There has been increasing pressure on fee structures from investors, partly because of the sheer volume of fees they pay, but also because there are now genuine alternatives.

Claisse explains that in 2015, (based on a review of more than 600 funds managing more than $1 trillion in assets), hedge funds generated $51 billion in revenue. The investor share of this was only $23 billion, or about 45 per cent, while $16 billion, 31 per cent, went to management fees, and $12 billion went to performance fees.

“That just doesn’t work,” he says.

Claisse, who has been at Albourne for 20 years and, along with its two founders, makes up the executive committee, says the most important trend in the hedge fund space is the activist investor, which is moving the industry forward.

“End investors have the ability to make the hedge fund industry a pool of investable assets that’s attractive as they can be,” he says. “Hedge funds are an efficient business model for deploying risk capital, but they need to evolve to adapt to the current environment and survive. Hedge funds need to change and investors have the opportunity to effect change.”

There has been meaningful progress in fees, he says, but investors can still have a greater impact.

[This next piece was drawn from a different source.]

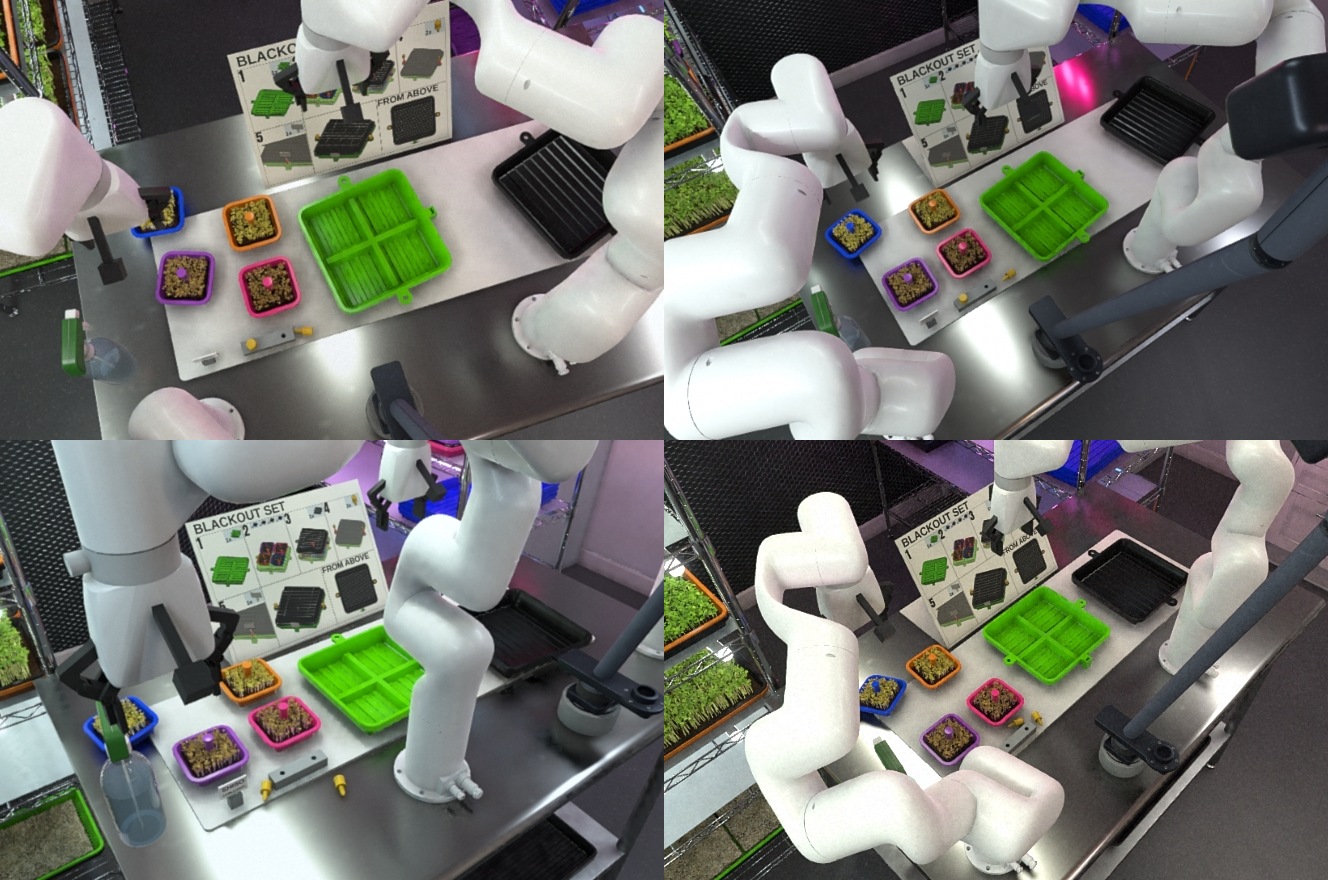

Albourne has been an advocate for fee transparency. In 2013, it launched the feemometer tool for investors. It has also helped managers produce Open Protocol, an industry standard for reporting risk exposures, in effort to empower investors in their negotiations with managers.

Claisse wants to eliminate the ‘angry dollar’ – investors who are unhappy because they are paying for beta or a manager kept a performance fee following a drawdown. The consultant continues to work on fee structure and has an initiative focused on fee disclosure called The Matrix, which includes the scoring of a manager’s fee transparency and flexibility.

“This allows investors to get a more accurate understanding of what they are paying, relative to the alternatives,” he says. “This information can be complex and challenging to obtain.”

Claisse says investors should be asking where they stand relative to other clients.

“Do [the managers] charge 2 and 20 to everyone and have no flexibility, or do other clients get better deals?” he asks.